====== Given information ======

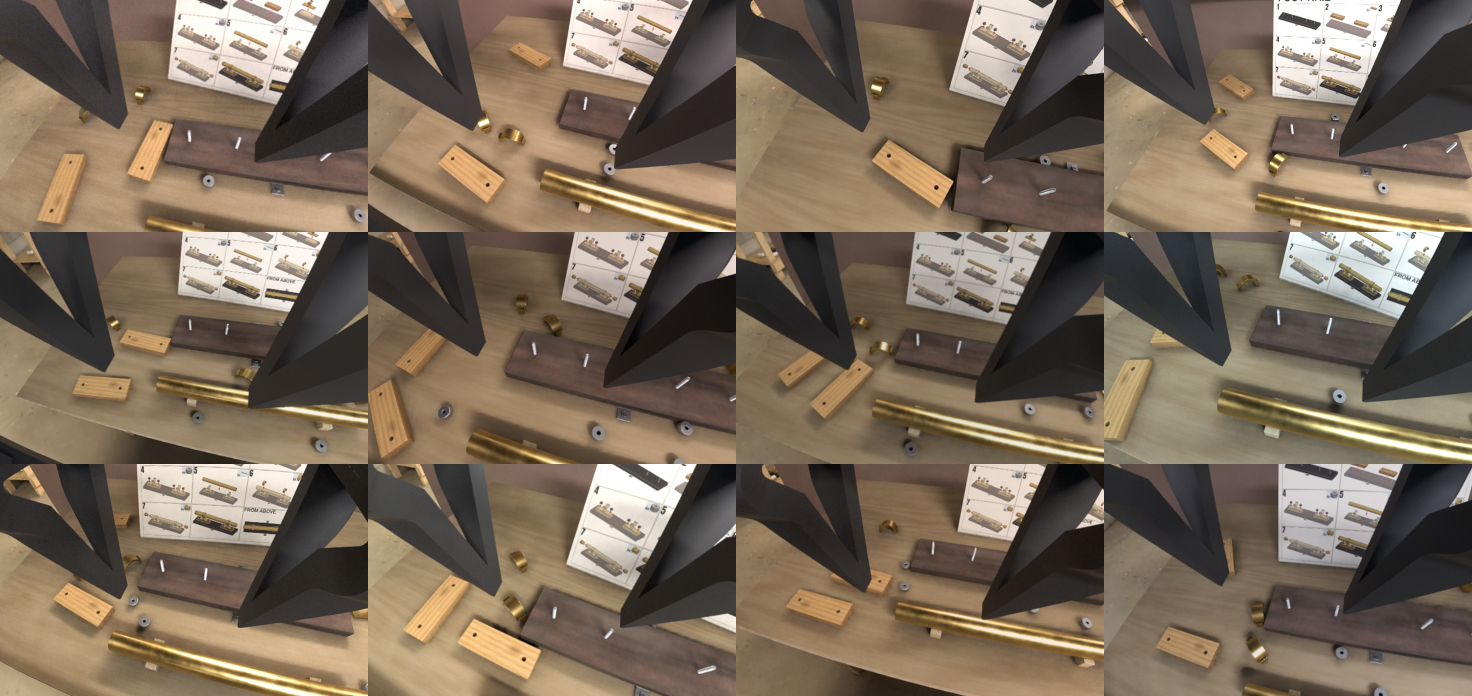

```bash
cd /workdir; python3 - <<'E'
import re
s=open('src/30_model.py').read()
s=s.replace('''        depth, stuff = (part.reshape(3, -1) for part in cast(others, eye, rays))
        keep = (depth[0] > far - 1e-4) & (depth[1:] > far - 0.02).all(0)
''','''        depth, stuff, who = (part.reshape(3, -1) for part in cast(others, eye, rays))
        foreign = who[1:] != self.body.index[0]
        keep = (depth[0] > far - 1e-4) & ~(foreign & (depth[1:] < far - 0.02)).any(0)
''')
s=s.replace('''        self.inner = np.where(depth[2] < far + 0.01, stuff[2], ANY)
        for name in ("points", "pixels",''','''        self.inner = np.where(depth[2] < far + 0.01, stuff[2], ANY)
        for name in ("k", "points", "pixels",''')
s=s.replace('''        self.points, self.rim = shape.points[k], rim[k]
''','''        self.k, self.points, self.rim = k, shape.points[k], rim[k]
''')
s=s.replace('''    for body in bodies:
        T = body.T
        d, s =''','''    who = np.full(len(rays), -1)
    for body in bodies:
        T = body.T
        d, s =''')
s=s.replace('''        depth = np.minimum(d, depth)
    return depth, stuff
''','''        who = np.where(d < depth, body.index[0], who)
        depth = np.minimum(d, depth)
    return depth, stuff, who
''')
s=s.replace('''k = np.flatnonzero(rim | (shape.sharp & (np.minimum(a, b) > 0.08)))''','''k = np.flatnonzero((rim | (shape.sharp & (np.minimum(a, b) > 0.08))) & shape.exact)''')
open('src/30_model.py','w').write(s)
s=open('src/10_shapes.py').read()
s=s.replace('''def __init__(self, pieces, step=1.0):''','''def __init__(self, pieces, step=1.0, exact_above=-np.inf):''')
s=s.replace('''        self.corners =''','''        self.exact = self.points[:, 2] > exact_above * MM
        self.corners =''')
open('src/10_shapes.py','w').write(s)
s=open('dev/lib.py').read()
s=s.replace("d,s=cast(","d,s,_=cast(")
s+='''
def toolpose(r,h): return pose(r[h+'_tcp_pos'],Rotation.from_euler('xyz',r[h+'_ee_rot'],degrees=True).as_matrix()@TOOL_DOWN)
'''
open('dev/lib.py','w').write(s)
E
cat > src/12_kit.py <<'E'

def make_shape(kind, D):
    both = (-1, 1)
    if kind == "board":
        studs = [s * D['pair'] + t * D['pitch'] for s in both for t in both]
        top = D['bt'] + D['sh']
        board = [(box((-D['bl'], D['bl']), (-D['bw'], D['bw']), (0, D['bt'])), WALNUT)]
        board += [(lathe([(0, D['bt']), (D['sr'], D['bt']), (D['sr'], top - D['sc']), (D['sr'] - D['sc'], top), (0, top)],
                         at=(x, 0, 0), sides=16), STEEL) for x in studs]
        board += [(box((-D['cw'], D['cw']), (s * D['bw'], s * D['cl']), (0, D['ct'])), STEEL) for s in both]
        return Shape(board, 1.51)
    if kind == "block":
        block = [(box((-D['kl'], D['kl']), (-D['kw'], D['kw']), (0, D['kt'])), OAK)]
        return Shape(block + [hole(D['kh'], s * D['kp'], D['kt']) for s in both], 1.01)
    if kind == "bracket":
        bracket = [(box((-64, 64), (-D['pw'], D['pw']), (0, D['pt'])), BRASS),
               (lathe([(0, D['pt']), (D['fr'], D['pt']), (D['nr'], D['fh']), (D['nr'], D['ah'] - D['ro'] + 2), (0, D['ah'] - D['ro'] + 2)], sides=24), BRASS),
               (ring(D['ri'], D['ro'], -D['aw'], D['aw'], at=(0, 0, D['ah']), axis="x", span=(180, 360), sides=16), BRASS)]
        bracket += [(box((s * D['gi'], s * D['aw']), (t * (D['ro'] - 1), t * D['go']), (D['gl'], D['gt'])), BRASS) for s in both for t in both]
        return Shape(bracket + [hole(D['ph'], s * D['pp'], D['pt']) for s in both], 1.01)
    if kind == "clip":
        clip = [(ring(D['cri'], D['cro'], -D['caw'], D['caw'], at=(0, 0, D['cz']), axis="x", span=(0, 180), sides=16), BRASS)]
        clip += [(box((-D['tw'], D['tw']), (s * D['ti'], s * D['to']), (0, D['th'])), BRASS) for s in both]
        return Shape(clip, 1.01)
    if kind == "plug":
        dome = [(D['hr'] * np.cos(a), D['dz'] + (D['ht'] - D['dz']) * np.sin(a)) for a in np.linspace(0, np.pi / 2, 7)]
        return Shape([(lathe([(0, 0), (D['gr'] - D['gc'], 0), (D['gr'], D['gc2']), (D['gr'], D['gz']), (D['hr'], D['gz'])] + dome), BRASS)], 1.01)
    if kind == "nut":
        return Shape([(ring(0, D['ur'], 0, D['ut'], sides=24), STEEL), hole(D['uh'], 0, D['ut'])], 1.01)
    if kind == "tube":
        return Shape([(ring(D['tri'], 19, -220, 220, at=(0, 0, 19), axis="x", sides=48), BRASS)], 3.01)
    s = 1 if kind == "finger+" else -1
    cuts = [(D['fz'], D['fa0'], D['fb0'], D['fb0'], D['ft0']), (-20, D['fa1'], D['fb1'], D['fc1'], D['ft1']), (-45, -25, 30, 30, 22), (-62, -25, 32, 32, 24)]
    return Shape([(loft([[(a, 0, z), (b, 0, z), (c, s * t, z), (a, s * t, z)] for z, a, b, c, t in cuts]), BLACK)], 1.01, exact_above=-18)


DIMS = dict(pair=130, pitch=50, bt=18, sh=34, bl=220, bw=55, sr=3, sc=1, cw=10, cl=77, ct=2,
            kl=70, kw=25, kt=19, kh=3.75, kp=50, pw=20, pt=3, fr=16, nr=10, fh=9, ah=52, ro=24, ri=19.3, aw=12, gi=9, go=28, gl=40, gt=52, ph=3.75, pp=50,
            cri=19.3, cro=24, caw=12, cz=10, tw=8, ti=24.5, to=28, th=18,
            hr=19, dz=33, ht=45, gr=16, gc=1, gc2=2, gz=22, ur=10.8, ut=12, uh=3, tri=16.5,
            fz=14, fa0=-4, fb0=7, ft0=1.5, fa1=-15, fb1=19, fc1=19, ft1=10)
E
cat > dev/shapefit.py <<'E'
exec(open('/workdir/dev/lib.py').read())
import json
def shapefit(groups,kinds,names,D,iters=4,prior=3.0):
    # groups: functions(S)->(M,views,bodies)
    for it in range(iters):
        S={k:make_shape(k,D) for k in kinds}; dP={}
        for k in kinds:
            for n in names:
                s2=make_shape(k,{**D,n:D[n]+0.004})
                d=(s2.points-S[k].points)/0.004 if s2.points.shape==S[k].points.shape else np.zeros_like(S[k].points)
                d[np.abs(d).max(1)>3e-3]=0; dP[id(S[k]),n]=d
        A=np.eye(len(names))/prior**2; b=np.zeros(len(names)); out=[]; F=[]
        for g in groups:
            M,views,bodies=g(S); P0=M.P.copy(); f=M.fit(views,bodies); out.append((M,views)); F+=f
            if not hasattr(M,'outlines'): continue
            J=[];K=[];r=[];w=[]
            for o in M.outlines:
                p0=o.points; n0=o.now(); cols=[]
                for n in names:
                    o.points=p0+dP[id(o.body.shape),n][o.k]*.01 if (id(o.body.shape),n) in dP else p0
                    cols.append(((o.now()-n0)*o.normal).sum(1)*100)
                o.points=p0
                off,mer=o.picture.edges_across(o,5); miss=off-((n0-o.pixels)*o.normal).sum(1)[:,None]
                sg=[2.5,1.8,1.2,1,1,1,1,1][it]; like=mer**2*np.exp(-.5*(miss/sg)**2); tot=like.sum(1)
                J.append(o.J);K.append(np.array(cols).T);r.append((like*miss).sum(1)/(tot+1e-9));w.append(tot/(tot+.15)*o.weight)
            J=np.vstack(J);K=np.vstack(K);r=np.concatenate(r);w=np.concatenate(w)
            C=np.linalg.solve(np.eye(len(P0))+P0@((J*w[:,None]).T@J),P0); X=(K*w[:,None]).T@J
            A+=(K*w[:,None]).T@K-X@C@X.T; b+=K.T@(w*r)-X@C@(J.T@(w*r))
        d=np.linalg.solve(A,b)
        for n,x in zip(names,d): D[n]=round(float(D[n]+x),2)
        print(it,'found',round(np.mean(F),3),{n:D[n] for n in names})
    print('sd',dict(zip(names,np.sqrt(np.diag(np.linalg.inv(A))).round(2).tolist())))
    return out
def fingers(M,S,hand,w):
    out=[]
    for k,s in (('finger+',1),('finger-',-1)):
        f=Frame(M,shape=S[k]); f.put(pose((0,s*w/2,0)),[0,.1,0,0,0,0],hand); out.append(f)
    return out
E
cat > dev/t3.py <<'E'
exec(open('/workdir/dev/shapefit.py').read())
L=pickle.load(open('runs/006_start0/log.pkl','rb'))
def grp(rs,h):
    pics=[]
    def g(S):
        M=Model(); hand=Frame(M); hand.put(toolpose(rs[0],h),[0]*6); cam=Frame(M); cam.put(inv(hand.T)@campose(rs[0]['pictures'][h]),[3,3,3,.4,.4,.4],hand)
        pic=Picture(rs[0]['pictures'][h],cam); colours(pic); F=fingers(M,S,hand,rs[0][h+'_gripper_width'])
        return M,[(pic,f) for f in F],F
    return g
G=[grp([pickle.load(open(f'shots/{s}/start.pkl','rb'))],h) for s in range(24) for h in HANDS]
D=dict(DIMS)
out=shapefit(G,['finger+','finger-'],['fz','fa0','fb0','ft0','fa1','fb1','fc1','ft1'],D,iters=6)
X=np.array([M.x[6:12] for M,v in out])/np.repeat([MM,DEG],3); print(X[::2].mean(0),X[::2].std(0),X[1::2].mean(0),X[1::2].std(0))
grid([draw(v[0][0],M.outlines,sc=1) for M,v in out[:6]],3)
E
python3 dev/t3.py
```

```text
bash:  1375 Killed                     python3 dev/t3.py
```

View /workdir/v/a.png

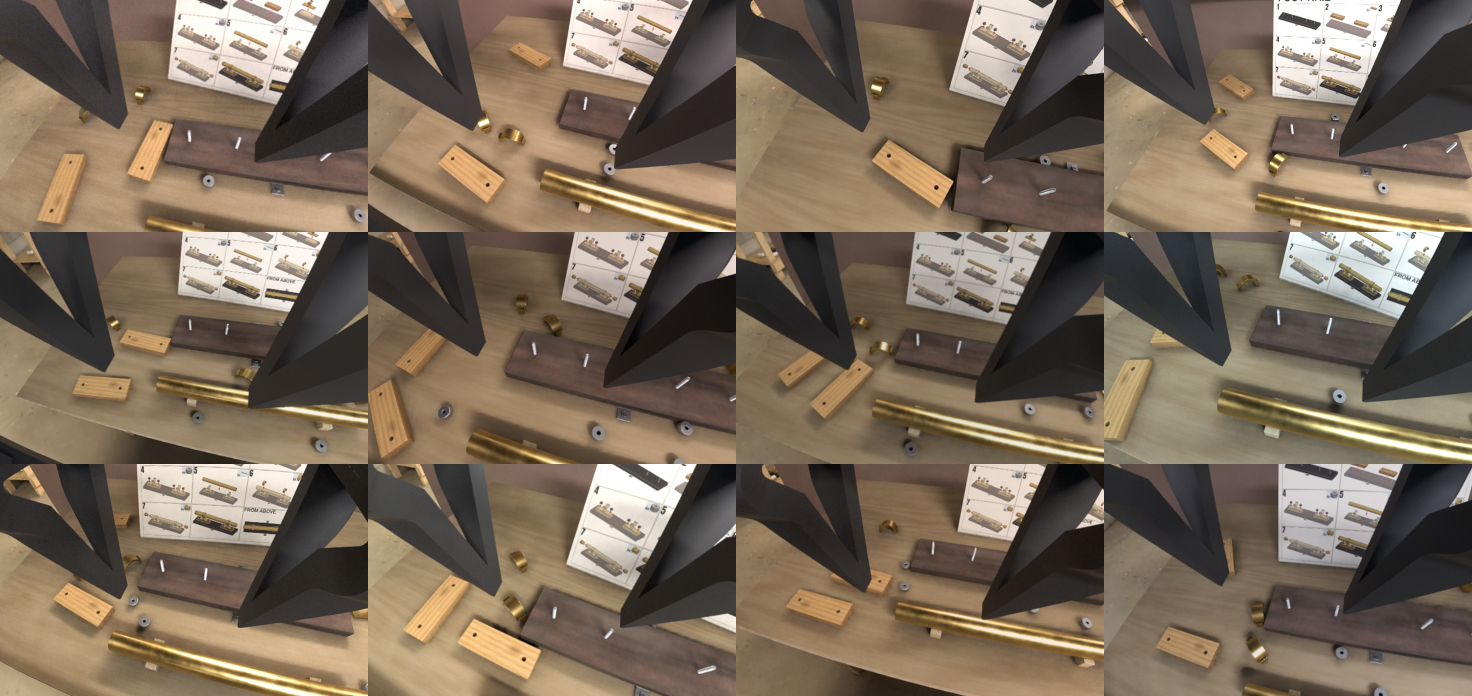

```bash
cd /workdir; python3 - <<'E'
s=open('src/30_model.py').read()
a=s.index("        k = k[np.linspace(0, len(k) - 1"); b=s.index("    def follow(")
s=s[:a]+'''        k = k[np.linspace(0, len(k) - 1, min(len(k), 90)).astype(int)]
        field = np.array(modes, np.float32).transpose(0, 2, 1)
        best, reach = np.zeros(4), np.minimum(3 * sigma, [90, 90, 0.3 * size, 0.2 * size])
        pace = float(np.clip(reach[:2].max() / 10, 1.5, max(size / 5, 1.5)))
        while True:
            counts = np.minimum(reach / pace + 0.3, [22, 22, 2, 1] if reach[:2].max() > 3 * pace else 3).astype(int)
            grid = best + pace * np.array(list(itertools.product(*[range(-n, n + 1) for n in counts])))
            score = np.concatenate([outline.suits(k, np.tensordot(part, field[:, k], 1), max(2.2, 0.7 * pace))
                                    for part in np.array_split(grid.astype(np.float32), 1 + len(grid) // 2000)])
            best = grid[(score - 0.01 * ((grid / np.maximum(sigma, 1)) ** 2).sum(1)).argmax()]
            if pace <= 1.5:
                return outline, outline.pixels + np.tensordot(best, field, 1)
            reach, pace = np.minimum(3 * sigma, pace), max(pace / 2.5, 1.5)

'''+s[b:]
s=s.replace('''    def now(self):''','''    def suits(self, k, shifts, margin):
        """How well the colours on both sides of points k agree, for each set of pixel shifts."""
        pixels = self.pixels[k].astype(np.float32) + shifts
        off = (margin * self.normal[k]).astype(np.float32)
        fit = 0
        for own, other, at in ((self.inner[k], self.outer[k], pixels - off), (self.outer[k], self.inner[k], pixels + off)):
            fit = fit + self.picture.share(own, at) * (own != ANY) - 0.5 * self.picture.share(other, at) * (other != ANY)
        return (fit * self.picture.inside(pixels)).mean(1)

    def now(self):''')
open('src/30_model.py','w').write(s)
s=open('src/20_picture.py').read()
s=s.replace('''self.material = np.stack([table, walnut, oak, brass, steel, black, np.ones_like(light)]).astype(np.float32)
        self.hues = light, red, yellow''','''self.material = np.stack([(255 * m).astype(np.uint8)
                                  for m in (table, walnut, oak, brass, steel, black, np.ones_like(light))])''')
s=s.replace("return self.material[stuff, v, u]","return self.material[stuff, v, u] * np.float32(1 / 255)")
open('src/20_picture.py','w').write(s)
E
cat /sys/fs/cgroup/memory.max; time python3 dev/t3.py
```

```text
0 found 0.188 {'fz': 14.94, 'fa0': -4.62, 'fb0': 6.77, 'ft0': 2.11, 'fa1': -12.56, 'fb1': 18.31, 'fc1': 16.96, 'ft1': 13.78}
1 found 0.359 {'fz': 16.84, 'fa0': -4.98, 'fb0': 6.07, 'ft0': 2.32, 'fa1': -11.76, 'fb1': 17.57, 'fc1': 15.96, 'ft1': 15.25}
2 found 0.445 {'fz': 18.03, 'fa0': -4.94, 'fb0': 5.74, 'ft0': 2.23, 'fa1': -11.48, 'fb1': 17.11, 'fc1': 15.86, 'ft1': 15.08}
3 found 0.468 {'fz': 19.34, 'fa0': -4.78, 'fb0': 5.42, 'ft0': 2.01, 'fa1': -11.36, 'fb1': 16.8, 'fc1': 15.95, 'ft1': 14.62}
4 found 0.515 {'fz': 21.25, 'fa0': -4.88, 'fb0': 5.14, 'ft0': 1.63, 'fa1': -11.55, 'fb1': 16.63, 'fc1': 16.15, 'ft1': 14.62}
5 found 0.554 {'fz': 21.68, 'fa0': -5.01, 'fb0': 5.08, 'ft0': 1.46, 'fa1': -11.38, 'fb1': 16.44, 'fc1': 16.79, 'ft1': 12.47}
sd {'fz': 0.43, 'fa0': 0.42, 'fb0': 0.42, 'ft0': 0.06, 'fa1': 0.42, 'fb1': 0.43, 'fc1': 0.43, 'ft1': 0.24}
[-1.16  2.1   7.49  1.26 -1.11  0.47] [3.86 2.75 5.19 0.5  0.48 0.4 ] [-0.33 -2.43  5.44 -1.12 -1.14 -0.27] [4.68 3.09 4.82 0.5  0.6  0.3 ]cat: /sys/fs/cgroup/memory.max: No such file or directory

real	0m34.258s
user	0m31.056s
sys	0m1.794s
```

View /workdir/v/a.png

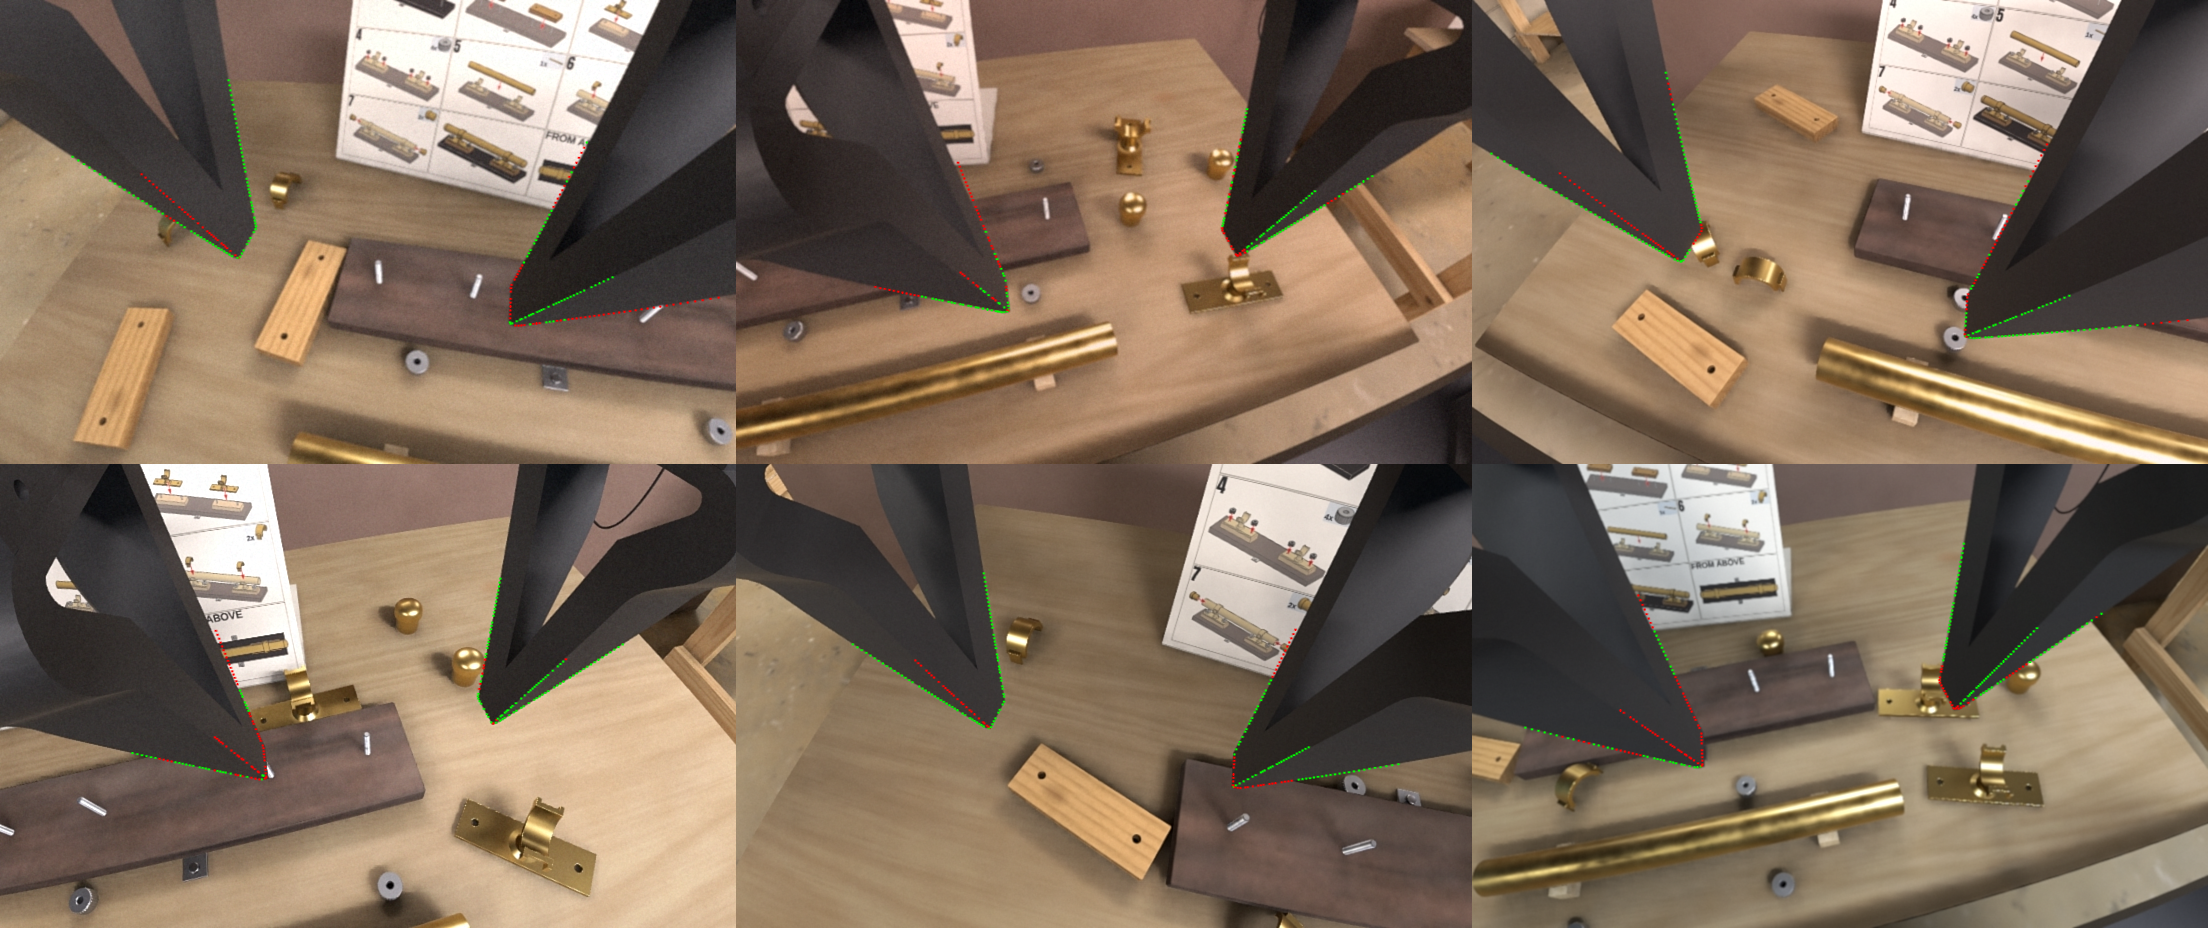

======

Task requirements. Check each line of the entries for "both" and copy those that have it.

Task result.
    both = (-1, 1)
        studs = [s * D['pair'] + t * D['pitch'] for s in both for t in both]
        board += [(box((-D['cw'], D['cw']), (s * D['bw'], s * D['cl']), (0, D['ct'])), STEEL) for s in both]
        return Shape(block + [hole(D['kh'], s * D['kp'], D['kt']) for s in both], 1.01)
        bracket += [(box((s * D['gi'], s * D['aw']), (t * (D['ro'] - 1), t * D['go']), (D['gl'], D['gt'])), BRASS) for s in both for t in both]
        return Shape(bracket + [hole(D['ph'], s * D['pp'], D['pt']) for s in both], 1.01)
        clip += [(box((-D['tw'], D['tw']), (s * D['ti'], s * D['to']), (0, D['th'])), BRASS) for s in both]
        """How well the colours on both sides of points k agree, for each set of pixel shifts."""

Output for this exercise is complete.